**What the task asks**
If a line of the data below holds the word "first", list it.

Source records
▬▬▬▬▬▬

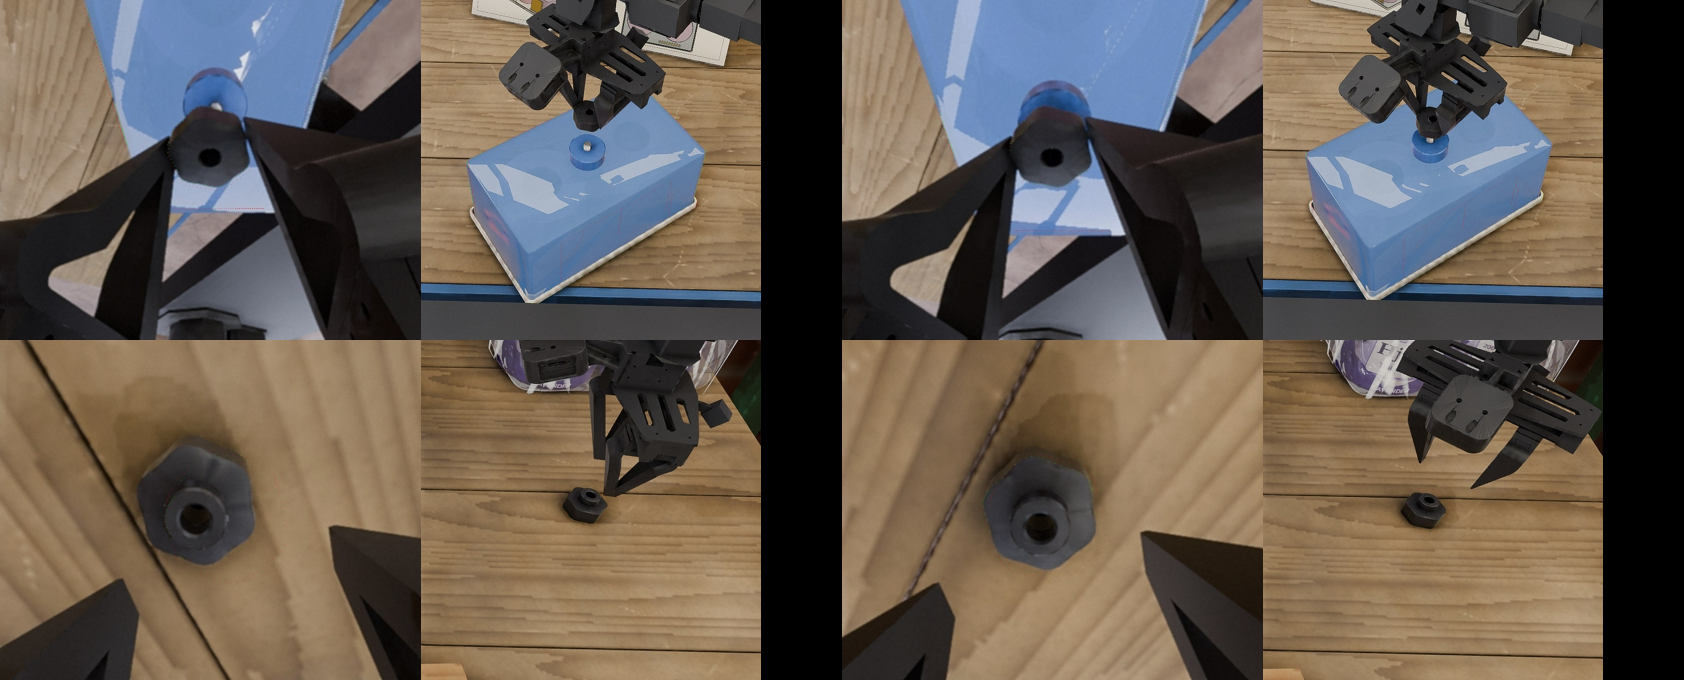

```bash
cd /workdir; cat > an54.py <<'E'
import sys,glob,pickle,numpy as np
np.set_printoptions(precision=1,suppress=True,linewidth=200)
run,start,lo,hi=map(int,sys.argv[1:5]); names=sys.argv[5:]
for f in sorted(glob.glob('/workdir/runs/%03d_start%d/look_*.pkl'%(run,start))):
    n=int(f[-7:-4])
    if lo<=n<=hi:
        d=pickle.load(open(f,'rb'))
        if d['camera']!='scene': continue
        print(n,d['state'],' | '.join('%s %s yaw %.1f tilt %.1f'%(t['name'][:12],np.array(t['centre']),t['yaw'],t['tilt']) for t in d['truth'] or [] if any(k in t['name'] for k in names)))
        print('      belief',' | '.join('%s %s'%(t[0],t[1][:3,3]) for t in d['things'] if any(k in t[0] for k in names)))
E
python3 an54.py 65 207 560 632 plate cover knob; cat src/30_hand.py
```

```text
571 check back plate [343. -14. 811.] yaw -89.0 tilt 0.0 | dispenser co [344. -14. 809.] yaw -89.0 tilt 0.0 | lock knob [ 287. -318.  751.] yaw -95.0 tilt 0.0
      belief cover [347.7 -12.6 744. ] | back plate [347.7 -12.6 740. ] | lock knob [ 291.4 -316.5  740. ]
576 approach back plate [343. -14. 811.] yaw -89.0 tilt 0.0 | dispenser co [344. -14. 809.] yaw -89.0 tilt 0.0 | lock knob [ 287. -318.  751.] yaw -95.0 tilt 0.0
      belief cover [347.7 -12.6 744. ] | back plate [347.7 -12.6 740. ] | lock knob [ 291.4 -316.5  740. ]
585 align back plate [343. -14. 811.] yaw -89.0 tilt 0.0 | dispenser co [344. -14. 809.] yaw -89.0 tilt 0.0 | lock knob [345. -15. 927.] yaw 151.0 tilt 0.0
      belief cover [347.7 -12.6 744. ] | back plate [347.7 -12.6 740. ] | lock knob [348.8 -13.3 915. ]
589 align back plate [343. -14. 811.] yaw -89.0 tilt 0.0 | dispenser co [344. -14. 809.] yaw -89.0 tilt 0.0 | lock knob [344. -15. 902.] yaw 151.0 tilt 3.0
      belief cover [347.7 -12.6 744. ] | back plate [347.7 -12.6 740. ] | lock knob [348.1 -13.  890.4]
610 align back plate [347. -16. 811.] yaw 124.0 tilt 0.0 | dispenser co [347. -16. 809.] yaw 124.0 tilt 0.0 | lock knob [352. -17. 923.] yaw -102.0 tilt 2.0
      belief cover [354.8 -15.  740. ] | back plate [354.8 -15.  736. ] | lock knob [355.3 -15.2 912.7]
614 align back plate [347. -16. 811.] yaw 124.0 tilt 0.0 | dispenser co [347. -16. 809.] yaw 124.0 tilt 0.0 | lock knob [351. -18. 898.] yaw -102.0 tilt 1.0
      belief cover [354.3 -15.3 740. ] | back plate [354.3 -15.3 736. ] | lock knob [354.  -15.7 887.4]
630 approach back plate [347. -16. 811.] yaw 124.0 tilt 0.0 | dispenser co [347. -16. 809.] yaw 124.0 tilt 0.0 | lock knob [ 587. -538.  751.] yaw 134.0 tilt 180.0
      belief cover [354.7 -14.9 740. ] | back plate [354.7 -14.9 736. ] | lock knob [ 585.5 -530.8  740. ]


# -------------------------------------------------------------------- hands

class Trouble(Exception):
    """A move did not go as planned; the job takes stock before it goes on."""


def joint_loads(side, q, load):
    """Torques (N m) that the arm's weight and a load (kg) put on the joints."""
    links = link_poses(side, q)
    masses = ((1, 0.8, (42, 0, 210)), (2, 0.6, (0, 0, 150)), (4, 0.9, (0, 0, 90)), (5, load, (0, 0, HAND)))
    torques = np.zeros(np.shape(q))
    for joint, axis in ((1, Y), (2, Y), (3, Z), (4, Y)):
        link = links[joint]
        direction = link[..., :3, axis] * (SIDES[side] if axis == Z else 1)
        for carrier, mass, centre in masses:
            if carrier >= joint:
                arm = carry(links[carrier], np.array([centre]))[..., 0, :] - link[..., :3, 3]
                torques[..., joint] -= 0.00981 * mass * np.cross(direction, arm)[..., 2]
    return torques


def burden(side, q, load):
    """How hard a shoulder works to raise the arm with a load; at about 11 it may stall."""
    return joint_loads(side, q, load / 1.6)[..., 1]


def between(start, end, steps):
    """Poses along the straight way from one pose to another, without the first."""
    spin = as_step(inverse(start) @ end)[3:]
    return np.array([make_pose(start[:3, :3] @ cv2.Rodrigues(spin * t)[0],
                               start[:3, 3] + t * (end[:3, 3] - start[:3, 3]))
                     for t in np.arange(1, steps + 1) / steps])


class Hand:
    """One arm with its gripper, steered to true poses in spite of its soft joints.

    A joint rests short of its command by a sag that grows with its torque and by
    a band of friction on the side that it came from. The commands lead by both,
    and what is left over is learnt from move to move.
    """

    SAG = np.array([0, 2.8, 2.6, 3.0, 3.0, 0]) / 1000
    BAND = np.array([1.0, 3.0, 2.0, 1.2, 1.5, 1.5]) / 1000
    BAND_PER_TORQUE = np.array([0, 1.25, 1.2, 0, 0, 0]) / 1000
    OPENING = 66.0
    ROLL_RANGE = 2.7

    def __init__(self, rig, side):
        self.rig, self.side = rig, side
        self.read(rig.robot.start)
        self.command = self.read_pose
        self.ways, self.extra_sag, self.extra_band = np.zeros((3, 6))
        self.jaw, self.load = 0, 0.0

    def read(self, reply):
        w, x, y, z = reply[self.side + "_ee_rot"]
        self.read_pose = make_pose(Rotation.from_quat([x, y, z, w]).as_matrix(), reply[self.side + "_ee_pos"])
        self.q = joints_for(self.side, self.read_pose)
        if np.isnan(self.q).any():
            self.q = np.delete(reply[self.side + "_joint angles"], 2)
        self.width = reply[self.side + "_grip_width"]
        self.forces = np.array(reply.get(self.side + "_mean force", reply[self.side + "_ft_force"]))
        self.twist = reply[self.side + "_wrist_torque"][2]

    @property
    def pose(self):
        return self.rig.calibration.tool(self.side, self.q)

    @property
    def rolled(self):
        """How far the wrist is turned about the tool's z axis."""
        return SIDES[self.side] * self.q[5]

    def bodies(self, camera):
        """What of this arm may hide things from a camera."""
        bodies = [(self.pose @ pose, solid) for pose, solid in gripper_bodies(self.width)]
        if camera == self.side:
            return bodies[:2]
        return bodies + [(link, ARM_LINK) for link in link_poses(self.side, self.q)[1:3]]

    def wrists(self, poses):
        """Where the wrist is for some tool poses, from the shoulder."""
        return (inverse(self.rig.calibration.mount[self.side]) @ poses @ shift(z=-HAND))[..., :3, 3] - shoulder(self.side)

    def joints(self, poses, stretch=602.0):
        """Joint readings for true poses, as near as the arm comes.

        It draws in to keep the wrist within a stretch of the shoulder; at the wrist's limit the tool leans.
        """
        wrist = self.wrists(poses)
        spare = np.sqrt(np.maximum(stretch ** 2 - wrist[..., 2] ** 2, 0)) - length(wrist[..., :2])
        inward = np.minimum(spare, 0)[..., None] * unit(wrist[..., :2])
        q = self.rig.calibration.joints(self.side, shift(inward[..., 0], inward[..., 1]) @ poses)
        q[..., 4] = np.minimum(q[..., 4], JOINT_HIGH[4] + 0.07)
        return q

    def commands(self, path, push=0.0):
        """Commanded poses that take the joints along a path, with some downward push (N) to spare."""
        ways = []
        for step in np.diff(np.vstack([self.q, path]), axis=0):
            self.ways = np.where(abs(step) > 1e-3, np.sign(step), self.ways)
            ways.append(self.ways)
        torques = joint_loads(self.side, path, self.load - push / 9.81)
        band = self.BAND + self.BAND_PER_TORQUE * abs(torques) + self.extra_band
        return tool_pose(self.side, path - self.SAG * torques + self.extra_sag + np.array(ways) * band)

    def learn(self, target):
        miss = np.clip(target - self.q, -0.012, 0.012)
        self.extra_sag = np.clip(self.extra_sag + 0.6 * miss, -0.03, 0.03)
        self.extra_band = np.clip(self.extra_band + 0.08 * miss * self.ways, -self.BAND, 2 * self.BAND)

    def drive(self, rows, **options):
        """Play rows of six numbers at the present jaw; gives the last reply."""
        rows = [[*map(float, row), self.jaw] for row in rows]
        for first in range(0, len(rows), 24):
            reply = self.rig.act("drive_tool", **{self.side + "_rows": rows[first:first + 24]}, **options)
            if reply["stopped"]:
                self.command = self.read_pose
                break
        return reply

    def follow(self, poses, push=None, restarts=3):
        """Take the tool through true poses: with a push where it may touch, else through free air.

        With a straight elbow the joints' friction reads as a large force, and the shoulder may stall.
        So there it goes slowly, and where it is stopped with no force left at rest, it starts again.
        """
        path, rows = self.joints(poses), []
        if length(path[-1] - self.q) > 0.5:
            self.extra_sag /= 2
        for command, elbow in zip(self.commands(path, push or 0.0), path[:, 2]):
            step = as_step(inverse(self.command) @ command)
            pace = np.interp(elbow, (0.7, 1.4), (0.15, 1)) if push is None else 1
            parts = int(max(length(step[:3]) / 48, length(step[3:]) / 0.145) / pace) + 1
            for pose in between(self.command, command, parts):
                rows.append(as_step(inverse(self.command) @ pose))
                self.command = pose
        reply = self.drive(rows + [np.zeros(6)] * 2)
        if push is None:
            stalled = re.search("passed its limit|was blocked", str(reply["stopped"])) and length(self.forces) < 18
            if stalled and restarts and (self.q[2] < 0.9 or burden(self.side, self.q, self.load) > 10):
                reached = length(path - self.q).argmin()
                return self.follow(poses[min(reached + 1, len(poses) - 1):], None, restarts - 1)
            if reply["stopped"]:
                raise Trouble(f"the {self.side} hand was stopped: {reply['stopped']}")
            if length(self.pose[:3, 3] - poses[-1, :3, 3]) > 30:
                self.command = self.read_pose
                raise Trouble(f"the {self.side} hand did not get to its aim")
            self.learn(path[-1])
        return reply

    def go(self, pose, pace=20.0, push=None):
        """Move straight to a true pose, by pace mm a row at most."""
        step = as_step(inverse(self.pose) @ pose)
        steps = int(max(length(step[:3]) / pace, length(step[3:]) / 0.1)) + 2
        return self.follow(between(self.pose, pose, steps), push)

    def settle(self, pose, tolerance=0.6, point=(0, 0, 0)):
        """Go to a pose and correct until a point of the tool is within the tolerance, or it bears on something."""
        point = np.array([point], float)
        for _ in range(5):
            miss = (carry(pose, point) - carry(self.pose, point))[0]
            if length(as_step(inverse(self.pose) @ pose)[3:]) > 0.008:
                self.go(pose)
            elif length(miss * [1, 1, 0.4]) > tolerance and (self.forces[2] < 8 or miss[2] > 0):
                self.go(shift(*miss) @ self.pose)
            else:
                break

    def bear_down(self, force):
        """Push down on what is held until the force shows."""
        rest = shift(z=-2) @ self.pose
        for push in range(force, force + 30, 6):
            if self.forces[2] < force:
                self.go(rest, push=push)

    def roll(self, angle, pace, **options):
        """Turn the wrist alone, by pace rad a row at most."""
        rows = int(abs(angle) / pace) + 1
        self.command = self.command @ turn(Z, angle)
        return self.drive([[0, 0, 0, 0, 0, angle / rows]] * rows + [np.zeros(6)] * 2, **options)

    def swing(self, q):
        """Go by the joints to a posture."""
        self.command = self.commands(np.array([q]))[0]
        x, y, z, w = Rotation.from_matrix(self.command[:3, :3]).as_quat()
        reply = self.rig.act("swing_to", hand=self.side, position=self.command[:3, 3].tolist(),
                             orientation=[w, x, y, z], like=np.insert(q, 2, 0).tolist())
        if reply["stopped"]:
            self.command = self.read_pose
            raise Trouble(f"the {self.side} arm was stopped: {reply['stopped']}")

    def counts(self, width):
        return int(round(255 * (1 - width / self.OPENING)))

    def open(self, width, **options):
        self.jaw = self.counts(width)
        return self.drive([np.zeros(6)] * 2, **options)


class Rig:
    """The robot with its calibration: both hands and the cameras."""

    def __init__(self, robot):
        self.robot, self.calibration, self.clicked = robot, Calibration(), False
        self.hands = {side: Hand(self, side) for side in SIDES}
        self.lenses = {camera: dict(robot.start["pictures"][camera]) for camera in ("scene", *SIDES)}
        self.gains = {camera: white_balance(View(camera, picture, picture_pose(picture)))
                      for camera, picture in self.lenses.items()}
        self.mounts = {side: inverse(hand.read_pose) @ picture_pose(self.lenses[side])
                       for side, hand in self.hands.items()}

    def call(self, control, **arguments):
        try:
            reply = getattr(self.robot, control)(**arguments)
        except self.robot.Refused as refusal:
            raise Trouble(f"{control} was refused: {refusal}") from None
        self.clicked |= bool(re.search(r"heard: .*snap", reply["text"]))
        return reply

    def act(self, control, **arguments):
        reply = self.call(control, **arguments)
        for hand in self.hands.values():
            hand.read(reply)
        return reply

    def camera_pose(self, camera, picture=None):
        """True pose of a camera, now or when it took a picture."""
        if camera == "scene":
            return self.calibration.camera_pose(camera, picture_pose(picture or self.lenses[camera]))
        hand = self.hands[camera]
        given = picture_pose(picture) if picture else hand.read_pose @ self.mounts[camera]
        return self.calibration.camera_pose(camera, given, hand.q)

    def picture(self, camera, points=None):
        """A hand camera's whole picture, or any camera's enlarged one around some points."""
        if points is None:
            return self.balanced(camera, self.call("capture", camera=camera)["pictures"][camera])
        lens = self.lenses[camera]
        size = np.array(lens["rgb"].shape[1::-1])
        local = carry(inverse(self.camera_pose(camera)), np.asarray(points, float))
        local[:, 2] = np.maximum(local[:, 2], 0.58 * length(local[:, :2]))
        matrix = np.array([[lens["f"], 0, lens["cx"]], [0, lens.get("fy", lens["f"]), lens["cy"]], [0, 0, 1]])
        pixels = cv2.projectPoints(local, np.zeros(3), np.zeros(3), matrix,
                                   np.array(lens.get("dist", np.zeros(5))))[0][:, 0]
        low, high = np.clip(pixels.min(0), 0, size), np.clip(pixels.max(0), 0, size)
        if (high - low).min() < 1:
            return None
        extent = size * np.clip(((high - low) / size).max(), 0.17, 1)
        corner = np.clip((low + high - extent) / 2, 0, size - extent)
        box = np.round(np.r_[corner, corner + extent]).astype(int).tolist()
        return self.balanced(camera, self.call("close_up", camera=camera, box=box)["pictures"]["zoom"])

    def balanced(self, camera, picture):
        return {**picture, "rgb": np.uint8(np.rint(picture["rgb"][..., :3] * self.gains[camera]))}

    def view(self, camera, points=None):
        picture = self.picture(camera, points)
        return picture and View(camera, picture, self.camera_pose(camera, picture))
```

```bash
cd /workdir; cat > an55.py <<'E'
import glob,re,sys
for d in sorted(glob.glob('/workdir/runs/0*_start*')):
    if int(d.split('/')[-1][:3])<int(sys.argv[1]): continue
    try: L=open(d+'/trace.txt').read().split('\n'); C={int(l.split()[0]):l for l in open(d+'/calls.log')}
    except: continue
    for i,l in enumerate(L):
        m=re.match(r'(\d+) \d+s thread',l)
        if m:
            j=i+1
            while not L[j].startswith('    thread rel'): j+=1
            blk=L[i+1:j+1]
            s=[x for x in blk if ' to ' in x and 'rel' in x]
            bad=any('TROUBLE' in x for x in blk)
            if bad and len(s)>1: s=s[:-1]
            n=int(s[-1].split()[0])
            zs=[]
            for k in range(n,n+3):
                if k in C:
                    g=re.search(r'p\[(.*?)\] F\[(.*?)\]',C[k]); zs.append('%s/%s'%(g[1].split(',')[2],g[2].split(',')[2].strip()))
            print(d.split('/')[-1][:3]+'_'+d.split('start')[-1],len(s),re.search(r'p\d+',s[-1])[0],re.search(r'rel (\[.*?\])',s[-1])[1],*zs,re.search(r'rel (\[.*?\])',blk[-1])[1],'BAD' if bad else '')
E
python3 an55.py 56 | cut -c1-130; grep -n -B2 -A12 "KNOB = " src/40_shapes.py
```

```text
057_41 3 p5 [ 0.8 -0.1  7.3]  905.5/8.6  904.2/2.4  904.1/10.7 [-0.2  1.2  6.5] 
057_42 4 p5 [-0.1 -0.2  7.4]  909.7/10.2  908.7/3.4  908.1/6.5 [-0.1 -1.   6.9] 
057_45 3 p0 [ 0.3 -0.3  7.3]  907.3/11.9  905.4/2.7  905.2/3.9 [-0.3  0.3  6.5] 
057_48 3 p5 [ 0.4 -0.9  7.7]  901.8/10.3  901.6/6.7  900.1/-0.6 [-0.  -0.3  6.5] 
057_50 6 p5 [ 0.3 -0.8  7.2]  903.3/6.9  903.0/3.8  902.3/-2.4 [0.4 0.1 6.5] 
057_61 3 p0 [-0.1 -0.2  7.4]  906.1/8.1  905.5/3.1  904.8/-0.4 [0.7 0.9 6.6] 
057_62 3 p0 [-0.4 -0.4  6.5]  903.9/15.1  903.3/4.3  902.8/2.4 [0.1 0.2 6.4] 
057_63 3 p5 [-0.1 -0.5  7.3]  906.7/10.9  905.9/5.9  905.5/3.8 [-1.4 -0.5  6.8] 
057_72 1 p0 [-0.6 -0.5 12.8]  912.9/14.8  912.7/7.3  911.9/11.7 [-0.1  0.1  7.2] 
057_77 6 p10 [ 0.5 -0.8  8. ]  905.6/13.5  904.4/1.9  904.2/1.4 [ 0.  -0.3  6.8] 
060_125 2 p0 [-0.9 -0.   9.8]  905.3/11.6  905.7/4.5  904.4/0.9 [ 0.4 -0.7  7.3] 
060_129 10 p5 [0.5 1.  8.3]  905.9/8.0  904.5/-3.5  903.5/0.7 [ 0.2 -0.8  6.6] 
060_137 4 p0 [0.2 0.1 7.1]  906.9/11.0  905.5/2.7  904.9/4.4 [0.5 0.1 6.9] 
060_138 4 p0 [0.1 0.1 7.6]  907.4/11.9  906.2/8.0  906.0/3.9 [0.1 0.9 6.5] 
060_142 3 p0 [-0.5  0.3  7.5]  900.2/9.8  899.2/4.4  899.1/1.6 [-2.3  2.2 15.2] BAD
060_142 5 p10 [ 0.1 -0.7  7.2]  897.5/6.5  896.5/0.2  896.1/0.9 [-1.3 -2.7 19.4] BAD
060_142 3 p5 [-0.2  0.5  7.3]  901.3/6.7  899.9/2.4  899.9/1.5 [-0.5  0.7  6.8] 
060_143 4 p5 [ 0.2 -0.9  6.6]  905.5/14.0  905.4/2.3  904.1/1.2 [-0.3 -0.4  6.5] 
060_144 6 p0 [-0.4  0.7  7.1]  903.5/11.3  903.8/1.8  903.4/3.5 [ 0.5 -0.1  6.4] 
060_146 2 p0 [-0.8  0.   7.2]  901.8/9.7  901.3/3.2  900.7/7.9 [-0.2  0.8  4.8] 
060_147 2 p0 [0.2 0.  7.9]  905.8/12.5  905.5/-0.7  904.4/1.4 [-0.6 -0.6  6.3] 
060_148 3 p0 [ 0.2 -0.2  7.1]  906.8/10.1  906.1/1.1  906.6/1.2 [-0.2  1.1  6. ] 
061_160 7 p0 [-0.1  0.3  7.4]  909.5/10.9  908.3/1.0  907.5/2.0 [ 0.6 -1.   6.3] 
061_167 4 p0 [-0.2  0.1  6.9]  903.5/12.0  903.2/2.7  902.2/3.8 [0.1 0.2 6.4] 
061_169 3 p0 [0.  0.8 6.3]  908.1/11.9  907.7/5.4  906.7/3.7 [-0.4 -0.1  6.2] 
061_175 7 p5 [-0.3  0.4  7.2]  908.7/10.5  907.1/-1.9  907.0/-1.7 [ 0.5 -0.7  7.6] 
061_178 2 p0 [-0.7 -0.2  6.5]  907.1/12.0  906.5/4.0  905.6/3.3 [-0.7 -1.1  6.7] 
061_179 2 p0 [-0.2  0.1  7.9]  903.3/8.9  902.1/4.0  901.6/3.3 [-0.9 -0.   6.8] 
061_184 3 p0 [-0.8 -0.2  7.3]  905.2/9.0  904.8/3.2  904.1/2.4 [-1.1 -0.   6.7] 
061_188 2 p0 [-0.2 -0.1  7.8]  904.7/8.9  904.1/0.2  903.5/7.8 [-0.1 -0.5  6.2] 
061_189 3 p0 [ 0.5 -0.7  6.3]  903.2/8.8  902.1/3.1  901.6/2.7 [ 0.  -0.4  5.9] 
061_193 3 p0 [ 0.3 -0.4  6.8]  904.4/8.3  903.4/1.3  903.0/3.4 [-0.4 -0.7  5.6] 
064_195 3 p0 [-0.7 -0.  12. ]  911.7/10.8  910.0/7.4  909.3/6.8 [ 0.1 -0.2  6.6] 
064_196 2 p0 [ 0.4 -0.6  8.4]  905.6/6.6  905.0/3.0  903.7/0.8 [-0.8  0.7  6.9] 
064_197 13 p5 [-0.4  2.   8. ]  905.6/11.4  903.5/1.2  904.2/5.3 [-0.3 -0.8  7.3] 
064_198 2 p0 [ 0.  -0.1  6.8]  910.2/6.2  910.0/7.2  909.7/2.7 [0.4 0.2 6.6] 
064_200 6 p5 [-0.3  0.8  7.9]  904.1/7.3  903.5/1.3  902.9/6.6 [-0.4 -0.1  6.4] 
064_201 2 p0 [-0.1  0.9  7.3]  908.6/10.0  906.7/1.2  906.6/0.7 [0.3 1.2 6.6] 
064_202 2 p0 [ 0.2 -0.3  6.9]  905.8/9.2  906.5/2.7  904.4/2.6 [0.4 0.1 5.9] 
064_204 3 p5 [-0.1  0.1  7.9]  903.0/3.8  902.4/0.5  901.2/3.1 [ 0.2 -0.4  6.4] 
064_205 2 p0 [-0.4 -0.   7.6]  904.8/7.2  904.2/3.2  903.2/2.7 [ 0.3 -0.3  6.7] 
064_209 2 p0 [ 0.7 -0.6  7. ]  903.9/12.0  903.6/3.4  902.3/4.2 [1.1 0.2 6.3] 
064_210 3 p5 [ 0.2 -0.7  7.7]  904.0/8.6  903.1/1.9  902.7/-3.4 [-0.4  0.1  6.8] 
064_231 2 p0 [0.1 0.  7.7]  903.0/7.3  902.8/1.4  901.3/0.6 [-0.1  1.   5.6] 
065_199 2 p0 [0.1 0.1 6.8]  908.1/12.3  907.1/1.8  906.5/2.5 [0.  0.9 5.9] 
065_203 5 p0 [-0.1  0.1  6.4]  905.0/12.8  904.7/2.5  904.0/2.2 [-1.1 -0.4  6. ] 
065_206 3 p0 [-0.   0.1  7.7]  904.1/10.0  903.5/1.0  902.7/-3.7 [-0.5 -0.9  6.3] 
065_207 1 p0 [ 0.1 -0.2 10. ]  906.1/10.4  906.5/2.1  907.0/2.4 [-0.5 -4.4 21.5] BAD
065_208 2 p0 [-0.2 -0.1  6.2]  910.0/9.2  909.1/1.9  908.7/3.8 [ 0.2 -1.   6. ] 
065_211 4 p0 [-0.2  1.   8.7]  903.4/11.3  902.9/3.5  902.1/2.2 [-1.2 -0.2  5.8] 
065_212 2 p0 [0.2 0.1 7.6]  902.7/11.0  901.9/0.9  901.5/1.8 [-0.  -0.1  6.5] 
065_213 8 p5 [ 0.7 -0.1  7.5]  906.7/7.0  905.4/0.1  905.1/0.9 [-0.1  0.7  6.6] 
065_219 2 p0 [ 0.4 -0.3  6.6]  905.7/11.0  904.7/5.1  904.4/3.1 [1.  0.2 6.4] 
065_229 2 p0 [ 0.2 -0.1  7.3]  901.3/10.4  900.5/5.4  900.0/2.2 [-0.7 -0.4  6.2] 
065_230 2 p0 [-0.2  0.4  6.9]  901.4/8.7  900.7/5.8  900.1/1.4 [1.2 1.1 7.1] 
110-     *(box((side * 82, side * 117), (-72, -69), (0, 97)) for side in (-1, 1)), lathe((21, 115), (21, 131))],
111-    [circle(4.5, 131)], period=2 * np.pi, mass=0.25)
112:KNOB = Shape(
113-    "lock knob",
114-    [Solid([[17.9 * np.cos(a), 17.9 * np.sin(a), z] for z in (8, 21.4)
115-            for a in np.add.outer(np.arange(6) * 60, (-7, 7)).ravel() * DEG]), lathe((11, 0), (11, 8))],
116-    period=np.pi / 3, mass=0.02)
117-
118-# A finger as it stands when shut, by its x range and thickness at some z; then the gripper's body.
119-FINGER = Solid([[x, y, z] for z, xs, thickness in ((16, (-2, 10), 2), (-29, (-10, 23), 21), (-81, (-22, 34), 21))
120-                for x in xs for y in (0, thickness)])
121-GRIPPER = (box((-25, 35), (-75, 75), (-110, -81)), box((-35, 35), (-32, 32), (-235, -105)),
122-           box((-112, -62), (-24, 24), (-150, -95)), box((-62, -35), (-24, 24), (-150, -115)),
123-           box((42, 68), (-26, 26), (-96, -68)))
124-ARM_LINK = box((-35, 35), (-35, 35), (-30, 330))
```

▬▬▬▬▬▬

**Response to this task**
    """Poses along the straight way from one pose to another, without the first."""
        for first in range(0, len(rows), 24):
            reply = self.rig.act("drive_tool", **{self.side + "_rows": rows[first:first + 24]}, **options)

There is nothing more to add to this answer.